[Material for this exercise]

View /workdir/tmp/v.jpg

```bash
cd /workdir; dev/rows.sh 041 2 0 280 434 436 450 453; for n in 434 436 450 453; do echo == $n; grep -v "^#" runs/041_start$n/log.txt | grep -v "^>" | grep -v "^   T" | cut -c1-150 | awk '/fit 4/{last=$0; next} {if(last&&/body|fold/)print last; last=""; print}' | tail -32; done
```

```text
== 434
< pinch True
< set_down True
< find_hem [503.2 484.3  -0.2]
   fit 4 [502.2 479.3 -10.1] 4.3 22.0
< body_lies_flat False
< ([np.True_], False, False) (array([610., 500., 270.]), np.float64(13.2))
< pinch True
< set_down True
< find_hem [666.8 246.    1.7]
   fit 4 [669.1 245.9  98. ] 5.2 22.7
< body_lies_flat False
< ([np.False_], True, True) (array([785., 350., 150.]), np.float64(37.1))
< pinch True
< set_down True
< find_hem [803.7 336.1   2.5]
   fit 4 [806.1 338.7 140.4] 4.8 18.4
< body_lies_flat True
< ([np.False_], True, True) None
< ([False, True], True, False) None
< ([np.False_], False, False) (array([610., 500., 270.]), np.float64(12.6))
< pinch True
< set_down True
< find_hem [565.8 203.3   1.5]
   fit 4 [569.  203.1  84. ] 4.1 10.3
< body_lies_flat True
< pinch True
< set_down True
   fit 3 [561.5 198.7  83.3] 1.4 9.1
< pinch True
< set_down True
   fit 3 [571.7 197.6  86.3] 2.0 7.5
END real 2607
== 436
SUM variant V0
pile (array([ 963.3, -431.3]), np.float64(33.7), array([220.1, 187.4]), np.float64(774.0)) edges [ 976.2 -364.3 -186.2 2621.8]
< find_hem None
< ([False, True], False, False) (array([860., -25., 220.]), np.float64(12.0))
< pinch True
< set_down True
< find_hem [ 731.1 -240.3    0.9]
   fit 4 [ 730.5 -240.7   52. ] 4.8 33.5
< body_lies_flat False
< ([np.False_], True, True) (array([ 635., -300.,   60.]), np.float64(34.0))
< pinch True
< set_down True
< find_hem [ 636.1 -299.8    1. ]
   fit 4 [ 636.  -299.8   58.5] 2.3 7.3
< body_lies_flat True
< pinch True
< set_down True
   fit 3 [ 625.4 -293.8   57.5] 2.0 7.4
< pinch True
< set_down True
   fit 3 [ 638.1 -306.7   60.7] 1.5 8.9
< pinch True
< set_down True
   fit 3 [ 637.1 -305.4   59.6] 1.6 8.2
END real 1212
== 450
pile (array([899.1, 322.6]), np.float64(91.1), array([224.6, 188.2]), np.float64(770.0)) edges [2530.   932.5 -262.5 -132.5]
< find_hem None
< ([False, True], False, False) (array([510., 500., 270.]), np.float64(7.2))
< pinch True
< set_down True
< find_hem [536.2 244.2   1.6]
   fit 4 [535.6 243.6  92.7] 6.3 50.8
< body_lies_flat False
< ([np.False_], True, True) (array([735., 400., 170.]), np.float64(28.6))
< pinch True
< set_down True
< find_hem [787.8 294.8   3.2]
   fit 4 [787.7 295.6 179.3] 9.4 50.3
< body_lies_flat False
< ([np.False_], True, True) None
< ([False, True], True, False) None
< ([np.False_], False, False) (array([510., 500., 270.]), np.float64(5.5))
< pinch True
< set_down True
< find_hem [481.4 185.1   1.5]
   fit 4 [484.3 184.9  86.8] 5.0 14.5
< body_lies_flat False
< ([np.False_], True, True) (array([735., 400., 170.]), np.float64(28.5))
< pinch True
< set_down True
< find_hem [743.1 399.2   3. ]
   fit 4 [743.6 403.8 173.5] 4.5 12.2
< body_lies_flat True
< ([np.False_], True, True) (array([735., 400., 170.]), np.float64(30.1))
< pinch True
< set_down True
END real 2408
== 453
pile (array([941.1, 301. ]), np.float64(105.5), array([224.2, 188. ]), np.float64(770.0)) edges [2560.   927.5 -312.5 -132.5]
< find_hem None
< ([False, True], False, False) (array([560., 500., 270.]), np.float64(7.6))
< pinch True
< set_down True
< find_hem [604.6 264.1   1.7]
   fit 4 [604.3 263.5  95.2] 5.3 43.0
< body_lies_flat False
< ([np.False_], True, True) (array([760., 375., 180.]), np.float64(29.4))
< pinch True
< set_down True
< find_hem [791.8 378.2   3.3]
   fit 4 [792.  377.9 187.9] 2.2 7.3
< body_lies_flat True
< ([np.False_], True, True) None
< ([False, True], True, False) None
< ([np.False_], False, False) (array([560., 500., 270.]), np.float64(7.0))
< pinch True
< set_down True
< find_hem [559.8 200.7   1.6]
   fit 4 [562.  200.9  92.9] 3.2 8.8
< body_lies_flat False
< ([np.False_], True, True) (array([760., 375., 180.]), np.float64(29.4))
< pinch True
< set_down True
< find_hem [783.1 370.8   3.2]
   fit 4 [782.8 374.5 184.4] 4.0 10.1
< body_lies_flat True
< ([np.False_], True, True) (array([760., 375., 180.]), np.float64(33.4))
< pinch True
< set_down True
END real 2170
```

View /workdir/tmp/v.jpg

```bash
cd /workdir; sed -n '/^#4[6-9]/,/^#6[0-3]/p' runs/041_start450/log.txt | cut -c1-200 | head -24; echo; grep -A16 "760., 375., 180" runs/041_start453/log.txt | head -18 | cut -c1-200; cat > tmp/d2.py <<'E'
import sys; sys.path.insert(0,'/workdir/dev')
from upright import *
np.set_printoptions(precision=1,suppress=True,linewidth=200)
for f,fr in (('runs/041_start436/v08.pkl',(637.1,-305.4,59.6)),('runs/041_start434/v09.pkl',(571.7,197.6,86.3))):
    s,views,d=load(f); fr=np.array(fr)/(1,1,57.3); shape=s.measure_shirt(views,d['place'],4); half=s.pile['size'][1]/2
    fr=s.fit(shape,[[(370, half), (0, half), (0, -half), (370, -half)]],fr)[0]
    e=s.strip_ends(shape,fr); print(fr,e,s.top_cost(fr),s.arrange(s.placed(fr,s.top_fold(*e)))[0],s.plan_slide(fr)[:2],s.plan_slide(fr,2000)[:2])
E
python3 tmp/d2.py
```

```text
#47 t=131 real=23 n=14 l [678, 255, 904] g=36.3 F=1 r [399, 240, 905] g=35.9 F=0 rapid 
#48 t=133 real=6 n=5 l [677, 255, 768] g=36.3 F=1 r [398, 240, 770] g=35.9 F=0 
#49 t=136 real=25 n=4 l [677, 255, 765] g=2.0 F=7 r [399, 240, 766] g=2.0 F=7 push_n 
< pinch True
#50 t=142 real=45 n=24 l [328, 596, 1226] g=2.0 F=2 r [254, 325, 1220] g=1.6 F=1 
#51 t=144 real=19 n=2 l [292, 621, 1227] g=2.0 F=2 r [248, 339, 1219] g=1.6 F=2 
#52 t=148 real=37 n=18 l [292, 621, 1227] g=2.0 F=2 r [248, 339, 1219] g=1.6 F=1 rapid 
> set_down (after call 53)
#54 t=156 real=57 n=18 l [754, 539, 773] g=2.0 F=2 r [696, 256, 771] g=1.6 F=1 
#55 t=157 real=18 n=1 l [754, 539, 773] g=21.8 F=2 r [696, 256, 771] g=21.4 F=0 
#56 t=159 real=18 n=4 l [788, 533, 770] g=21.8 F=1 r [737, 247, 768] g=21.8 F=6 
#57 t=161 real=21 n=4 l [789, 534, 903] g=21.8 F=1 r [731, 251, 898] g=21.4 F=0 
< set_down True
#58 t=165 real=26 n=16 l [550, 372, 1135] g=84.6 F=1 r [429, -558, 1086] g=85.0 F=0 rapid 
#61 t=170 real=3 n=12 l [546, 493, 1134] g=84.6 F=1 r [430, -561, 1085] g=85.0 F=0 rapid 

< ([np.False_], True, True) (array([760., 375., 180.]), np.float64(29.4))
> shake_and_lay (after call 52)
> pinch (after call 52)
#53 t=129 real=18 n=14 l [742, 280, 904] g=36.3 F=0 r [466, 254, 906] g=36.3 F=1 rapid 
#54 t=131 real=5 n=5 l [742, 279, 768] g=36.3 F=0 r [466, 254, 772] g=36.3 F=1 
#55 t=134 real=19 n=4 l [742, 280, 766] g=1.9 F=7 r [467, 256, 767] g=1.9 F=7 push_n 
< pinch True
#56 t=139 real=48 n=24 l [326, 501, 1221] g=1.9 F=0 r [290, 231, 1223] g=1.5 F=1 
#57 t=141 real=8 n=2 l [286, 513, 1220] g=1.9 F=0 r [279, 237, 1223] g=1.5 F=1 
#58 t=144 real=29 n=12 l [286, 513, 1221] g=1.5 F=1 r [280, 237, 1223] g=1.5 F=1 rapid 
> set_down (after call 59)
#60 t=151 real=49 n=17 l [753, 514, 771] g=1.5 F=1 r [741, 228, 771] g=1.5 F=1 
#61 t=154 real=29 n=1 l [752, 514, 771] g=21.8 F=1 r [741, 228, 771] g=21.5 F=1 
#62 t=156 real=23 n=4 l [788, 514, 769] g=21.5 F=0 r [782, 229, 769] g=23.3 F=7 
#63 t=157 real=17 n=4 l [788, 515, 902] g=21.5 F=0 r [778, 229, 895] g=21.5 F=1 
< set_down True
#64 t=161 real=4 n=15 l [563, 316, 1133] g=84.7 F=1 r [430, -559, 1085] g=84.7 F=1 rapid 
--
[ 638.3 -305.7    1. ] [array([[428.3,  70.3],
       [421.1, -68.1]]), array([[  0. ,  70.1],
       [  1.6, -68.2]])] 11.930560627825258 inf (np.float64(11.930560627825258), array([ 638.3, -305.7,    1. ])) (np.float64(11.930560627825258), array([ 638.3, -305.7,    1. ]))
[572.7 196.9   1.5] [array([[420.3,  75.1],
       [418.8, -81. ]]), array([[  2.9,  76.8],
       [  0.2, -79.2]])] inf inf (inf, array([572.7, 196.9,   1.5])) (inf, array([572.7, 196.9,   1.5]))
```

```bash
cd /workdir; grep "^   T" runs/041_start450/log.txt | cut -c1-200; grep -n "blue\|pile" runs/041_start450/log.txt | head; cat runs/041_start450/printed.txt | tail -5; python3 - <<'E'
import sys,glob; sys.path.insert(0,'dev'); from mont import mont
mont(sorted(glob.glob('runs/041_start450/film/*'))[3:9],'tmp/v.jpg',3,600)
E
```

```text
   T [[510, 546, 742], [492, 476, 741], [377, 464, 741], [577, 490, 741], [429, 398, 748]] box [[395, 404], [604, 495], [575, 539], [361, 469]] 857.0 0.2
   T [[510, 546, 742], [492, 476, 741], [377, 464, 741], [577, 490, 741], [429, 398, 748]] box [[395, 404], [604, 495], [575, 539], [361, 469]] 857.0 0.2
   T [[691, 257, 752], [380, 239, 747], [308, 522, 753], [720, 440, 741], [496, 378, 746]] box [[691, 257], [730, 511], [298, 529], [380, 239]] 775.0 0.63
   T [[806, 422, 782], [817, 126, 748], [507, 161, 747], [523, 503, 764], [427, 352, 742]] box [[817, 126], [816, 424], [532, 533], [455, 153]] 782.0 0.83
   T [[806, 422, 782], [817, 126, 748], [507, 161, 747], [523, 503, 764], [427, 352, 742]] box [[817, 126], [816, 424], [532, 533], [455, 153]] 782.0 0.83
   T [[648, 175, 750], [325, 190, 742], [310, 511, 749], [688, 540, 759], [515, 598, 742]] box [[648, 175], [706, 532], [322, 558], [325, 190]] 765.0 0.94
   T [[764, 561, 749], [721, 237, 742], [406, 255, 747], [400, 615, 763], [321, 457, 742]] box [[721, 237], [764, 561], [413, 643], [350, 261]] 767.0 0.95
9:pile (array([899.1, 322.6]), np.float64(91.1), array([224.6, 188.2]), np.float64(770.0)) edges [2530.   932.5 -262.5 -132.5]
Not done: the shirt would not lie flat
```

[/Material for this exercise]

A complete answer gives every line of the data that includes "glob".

import sys,glob; sys.path.insert(0,'dev'); from mont import mont
mont(sorted(glob.glob('runs/041_start450/film/*'))[3:9],'tmp/v.jpg',3,600)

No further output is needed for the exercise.